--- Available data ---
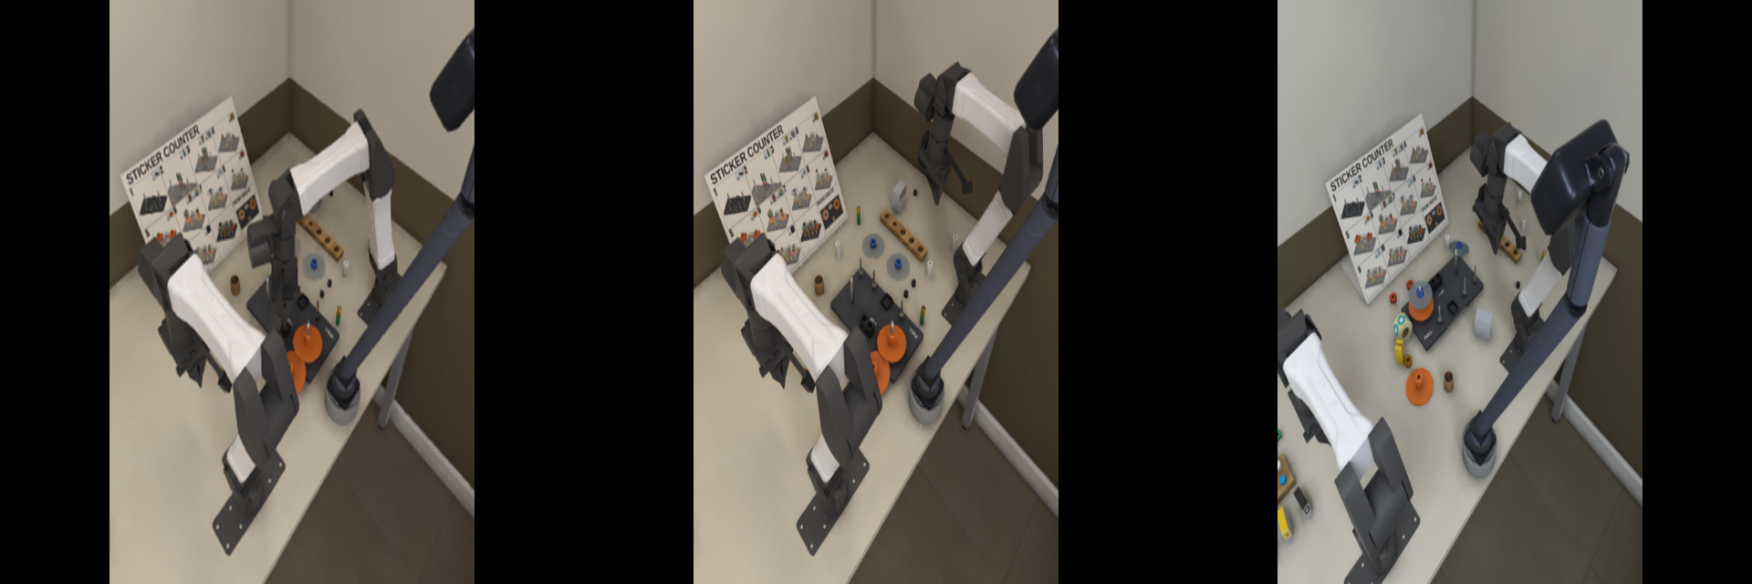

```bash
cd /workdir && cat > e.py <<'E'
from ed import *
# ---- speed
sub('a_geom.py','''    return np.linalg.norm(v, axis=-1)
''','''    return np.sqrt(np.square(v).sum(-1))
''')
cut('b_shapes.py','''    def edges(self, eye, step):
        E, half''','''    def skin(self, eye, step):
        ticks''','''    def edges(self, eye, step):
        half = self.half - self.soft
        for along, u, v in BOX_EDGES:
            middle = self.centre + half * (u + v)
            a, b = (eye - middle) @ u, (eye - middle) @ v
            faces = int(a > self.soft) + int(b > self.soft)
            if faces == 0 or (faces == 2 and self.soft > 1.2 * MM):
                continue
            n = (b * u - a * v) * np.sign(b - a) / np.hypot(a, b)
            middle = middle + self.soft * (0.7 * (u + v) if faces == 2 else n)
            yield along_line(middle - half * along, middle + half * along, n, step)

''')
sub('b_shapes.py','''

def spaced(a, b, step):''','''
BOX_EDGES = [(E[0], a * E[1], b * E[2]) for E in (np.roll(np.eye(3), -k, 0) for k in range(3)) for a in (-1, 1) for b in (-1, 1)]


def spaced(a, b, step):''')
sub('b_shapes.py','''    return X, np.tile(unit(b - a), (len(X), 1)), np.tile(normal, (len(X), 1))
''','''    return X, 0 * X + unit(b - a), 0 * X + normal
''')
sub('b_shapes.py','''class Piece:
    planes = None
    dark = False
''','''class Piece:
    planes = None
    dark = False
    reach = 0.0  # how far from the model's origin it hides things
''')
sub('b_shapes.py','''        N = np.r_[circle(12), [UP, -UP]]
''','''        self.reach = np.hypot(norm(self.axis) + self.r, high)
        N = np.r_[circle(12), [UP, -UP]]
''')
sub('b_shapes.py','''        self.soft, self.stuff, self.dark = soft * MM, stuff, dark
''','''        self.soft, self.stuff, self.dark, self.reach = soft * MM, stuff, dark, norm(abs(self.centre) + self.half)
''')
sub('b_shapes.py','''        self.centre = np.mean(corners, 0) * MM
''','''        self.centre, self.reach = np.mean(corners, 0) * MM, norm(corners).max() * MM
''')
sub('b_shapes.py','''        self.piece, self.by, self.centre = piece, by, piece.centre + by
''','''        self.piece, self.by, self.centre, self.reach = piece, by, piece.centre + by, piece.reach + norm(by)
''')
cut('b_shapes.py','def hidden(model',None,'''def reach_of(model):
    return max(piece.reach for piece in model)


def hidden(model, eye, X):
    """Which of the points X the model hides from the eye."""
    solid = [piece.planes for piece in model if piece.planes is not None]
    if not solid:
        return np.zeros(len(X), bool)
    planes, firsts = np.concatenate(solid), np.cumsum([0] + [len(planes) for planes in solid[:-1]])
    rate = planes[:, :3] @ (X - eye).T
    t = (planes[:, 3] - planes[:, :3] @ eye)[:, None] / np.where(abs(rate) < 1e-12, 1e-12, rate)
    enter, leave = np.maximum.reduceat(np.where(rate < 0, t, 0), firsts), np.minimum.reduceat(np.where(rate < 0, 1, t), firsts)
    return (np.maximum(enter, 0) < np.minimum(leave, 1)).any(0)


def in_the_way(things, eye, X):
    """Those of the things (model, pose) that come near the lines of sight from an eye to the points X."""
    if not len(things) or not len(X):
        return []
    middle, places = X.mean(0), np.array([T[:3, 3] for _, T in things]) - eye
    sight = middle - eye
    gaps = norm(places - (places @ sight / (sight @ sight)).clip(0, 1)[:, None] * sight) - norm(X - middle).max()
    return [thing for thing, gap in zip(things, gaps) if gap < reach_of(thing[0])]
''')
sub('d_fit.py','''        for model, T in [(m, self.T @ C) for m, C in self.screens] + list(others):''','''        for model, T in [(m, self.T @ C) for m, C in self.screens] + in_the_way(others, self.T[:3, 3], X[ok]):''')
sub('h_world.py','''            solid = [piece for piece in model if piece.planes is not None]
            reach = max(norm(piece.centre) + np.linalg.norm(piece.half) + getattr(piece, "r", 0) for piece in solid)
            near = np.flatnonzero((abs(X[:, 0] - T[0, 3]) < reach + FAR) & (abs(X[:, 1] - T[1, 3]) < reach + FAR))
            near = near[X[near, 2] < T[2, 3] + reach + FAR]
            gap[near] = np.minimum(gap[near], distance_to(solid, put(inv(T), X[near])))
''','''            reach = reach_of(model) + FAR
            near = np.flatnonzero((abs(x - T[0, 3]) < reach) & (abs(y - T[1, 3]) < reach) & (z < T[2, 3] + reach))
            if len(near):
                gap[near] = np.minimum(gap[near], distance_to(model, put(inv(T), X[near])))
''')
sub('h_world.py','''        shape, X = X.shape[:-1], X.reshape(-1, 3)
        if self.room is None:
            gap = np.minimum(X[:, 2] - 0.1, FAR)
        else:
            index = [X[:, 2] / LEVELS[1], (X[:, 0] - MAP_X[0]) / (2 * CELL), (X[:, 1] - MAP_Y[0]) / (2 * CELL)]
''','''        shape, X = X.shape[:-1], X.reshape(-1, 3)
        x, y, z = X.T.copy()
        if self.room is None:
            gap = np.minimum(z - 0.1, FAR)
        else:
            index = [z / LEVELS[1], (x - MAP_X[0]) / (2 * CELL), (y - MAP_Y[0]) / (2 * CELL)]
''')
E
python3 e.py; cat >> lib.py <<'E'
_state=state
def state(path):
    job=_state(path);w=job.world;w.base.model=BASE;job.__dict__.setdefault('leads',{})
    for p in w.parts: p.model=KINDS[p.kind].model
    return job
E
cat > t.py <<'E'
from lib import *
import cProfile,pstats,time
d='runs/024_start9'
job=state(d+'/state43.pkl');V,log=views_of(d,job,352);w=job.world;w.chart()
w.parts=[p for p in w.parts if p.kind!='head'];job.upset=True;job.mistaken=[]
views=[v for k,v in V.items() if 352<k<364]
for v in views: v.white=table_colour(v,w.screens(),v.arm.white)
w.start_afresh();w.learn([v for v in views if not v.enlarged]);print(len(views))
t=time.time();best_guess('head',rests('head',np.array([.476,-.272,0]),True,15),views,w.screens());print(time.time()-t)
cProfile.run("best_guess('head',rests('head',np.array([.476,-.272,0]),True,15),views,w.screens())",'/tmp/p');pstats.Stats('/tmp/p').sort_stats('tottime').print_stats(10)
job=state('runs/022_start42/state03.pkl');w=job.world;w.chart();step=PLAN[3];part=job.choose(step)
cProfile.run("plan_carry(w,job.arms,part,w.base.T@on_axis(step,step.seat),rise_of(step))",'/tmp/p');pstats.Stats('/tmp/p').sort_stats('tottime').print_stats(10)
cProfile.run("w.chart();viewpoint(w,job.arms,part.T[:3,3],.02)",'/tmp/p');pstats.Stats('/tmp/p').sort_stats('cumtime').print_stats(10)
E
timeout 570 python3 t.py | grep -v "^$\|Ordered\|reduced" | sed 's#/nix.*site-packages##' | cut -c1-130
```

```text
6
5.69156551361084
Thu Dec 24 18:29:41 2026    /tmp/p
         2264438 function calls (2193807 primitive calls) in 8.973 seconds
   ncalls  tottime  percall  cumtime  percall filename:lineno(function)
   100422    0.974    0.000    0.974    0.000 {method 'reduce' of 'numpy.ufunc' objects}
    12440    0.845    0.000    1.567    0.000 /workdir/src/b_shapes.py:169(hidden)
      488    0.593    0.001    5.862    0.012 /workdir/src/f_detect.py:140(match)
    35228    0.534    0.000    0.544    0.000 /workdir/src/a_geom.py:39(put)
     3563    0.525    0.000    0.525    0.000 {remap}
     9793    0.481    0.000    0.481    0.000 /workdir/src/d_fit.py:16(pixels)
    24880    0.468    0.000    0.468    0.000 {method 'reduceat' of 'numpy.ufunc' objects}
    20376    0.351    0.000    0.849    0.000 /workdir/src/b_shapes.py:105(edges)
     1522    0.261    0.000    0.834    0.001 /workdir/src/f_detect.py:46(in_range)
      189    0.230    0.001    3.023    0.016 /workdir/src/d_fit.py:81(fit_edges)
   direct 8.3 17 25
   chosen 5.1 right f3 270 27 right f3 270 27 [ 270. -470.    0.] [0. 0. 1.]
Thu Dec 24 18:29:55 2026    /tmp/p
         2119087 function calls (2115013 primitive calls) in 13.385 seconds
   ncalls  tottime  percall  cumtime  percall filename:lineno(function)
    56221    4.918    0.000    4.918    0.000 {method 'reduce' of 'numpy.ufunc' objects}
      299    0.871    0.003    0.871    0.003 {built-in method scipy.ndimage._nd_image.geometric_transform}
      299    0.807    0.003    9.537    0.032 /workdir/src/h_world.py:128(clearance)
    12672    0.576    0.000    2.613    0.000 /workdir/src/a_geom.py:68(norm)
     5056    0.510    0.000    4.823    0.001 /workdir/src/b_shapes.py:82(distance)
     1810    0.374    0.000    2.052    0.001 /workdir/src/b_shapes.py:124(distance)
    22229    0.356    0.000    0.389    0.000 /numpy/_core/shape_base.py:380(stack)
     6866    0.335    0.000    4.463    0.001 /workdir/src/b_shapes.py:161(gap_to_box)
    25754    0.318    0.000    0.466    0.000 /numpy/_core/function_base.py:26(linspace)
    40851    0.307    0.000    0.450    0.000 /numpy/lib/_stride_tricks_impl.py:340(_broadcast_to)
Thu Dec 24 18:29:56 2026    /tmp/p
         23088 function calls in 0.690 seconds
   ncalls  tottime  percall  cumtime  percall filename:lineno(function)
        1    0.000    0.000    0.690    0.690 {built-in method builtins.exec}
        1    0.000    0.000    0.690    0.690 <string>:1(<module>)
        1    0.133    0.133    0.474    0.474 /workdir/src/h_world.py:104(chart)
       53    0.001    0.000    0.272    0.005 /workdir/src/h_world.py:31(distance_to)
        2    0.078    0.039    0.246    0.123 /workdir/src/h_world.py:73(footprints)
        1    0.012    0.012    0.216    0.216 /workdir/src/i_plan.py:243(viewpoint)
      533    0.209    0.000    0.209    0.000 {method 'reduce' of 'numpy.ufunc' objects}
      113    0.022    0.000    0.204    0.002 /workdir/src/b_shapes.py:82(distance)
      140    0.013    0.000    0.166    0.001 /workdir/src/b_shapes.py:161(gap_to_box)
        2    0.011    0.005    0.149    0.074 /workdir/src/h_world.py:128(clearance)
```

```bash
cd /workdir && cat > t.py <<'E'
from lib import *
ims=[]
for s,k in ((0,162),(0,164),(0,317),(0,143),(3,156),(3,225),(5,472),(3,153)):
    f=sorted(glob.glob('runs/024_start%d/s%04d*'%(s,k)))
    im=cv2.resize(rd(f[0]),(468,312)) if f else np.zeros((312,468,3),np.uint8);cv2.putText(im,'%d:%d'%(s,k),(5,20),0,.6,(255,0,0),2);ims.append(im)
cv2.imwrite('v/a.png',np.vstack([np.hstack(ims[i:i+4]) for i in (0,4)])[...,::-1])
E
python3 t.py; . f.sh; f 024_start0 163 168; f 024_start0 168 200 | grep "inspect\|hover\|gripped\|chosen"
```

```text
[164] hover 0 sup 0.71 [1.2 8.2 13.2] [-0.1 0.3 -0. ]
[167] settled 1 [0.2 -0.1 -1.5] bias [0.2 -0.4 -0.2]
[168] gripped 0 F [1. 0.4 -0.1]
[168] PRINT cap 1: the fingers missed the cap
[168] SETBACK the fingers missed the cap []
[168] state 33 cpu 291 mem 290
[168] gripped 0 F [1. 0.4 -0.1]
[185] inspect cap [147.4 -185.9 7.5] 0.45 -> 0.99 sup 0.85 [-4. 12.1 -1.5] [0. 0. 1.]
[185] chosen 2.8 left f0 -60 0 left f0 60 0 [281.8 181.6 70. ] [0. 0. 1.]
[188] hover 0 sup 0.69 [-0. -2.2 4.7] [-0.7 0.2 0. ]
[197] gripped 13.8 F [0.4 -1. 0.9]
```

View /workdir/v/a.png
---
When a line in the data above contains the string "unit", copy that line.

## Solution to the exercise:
sub('b_shapes.py','''    return X, np.tile(unit(b - a), (len(X), 1)), np.tile(normal, (len(X), 1))
''','''    return X, 0 * X + unit(b - a), 0 * X + normal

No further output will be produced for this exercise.